In 2008, the part of investment that reflects business spending on equipment ranging from computers to machines to trucks also turned down. The only major part of investment left standing was business spending on structures— factories, hospitals, office buildings, and such. In late 2008, firms around the world seemed to be trying to outdo each other in announcing cutbacks.

Among automakers, it was not just the Detroit 3 cutting back. Toyota announced an indefinite delay in building a Prius hybrid sedan plant in Mississippi. Walgreen’s, which had been increasing drugstore locations by about 8% a year, said it would expand by only about 4% in 2009 and by less than 3% in 2010.[2] Package carrier FedEx announced a 20% decline in capital spending, on top of suspending pension contributions and cutting salaries. Even hospitals began scaling back on construction.
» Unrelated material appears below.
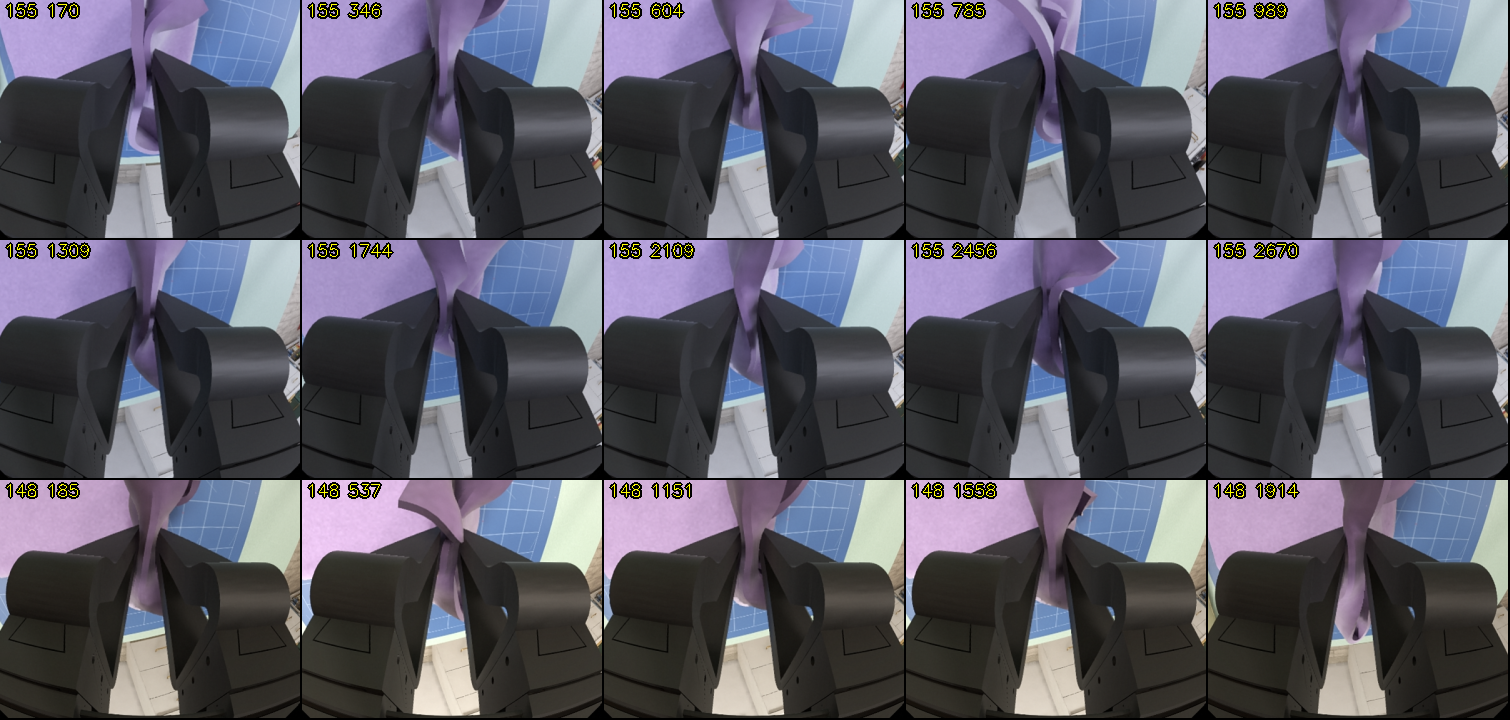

Companies around the world were announcing similar cutbacks. Consumer electronics maker Sony announced is was not only closing plants but also not moving forward in constructing an LCD television plant in Slovakia.[5] With the drop in oil prices, oil companies were also cancelling planned projects right and left.[6]

Choices about how much to invest must always be made in the face of uncertainty; firms cannot know what the marketplace has in store. Investment is a gamble; firms that make the gamble hope for a profitable payoff. And, if they are concerned that the payoff may not materialize, they will be quick to take the kinds of actions cited above—to slash investment spending.

Private investment plays an important role, not only in the short run, by influencing aggregate demand, but also in the long run, for it influences the rate at which the economy grows.

In this chapter, we will examine factors that determine investment by firms, and we will study its relationship to output in the short run and in the long run. One determinant of investment is public policy; we will examine the ways in which public policy affects investment.

Private firms are not the only source of investment; government agencies engage in investment as well. We examined the impact of the public sector on macroeconomic performance in the chapter devoted to fiscal policy. When we refer to “investment” in this chapter, we will be referring to investment carried out in the private sector.